Published in Daily Sun on Tuesday, 6 May 2014.
Carving out Economic Corridor
BCIM meet likely to be deferred for Indian polls
Monirul Alam
The second meeting of the potential Asian bloc styled BCIM (Bangladesh-China-India-Myanmar) scheduled for June in Dhaka to shape up a vast economic corridor is unlikely to be held on schedule due to inconveniences of Indian authorities for election.
Members of the joint working group of BCIM on economic corridor are now learnt to be corresponding among themselves to reschedule the meet, likely in the second week of August.
India is passing through month-long national elections that will continue till middle of the current month while Bangladesh will remain engaged in planning its national budget for next fiscal, starting from July, and observe fasting during the holy Ramdan next month.
“Holding the meeting in June will not be possible as the entire month is crucial for the government to present and clarify the national budget. On the other hand, July is the fasting month,” a highly placed source told daily sun on Sunday.
Earlier on March 25, state minister for foreign affairs Shahriar Alam told reporters that the BCIM meeting on proposed economic corridor would be held in Dhaka in June. Chinese Ambassador in Bangladesh Li Jun and Assistant High Commissioner of India Swandip Chakraborty accompanied the minister when he made the statement.
The corridor, as agreed by stakeholders, will run from Kunming to Kolkata, linking Mandalay in Myanmar as well as Dhaka and Chittagong in Bangladesh. The plan would “advance multimodal connectivity, harness the economic complementarities, promote investment and trade and facilitate people-to-people contacts”, reported Indian daily The Hindu in its December 21st issue last year.
Experts expect the corridor to ease the flow of goods between the world’s two largest economies—India and China—and provide greater economic resources to the burgeoning markets of Bangladesh and Myanmar. The four member-countries, with their total GDP of $9,300 billion, have the potential to become a strong bloc in global economy.
The cause of deepening cooperation in the BCIM region had earlier received recognition at the highest political levels through the communiqués issued following the visits of Bangladesh Prime Minister to China in 2010, of Indian Prime Minister to China in 2012 and of the Chinese Prime Minister to India in 2013.
Bangladesh’s independent civil-society think-tank Centre for Policy Dialogue (CPD) says the BCIM has been among the recent initiatives that warranted heightened attention and importance on part of all stakeholders and received formal endorsement through the first inter-governmental study-group meeting in Kunming on 18-19 December 2013.
According to the CPD, this particular grouping had some unique attributes which could potentially bring significant benefits to the four participating countries through the deepening of economic cooperation and integration by leveraging on three counts of connectivity: transport connectivity, trade connectivity and investment connectivity.
The four nations have for the first time drawn up a specific timetable on taking forward the long-discussed plan, emphasising the need of quickly improving physical connectivity in the region.

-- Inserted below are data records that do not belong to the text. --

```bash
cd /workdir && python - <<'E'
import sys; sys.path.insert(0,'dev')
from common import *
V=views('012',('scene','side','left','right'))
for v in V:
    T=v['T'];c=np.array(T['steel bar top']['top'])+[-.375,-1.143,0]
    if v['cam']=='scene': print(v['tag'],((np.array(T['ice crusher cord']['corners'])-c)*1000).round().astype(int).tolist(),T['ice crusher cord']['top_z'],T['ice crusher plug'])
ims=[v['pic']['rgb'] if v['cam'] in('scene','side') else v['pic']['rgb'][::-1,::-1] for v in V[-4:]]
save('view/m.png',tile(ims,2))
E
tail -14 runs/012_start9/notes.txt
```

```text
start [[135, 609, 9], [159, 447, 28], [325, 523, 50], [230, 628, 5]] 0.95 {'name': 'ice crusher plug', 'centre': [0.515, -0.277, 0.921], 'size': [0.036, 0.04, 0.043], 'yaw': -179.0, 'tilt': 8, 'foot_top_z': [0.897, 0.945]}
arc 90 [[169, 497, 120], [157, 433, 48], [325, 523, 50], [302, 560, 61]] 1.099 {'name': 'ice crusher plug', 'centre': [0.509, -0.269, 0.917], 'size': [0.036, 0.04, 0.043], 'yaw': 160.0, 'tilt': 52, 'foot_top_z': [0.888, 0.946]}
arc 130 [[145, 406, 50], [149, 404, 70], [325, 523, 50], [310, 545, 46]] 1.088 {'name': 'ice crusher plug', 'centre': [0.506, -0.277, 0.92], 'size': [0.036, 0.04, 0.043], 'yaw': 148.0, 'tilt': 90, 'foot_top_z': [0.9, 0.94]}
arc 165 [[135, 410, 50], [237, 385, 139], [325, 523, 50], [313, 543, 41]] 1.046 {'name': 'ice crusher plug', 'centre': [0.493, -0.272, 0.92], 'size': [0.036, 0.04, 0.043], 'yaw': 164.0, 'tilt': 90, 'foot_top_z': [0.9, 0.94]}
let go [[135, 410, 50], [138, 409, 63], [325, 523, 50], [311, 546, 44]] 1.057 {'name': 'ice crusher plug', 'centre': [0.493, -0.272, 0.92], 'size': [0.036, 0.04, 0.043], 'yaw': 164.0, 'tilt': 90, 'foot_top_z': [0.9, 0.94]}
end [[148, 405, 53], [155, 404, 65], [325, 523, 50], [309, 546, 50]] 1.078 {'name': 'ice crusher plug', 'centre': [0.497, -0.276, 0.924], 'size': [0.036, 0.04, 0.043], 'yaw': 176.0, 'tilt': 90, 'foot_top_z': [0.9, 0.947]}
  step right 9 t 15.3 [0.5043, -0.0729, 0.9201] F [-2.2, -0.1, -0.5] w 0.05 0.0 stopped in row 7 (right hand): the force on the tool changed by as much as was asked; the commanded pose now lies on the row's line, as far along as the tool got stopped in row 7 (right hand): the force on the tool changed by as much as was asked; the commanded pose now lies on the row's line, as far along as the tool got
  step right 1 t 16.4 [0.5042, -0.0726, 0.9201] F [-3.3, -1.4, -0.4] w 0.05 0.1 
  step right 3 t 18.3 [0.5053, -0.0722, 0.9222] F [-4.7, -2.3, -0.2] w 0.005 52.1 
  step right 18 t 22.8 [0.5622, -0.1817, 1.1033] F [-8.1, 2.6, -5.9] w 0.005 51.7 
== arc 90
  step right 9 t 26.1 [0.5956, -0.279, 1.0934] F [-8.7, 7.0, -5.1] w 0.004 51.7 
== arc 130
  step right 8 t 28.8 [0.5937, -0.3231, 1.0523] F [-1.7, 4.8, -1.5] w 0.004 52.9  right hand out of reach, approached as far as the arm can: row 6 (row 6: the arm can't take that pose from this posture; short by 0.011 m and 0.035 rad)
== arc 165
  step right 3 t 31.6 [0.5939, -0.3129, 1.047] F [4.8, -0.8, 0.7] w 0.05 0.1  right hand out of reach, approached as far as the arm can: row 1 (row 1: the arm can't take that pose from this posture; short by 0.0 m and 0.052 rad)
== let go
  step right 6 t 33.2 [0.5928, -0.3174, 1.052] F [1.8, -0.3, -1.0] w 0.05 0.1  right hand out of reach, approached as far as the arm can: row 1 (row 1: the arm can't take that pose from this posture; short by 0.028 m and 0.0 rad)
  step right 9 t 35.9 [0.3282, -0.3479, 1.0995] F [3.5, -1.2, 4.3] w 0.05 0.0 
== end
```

India and China have taken the first step towards pushing forward an ambitious corridor linking the two countries with Bangladesh and Myanmar.
China, officials say, sees the corridor as a platform to not only boost strategic ties with India but also as a means to inject vitality into its landlocked southwestern provinces, which have the highest poverty rates in China.
To underline that no country dominates the initiative, the four nations in joint communiqué said the economic corridor will be taken forward on the basis of “the principles of mutual trust and respect, mutual interest, equitable sharing of mutual benefits”.
As a first step, the four countries will identify realistic and achievable infrastructure projects to boost physical connectivity.
Over the next six months, each country will come up with a joint study report proposing concrete projects and financing modalities, before the next meeting of the four nations in June 2014, hosted by Bangladesh.
The hope is that before the holding of the third joint study meeting, in India towards the end of 2014, the four countries will have agreed upon a cooperation framework – including modalities of financing projects – that will pave the way for on-the-ground work to begin.
The three BCIM Forums which were held in Bangladesh, and hosted by the CPD (in 2002, 2007 and 2013), were attended by ministers and high-level policymakers of Bangladesh who were exposed to the potential benefits that could originate from closer BCIM-wide cooperation.
Meanwhile, Bangladesh premier Sheikh Hasina welcomed this initiative and pledged to take it forward by means of proper cooperation.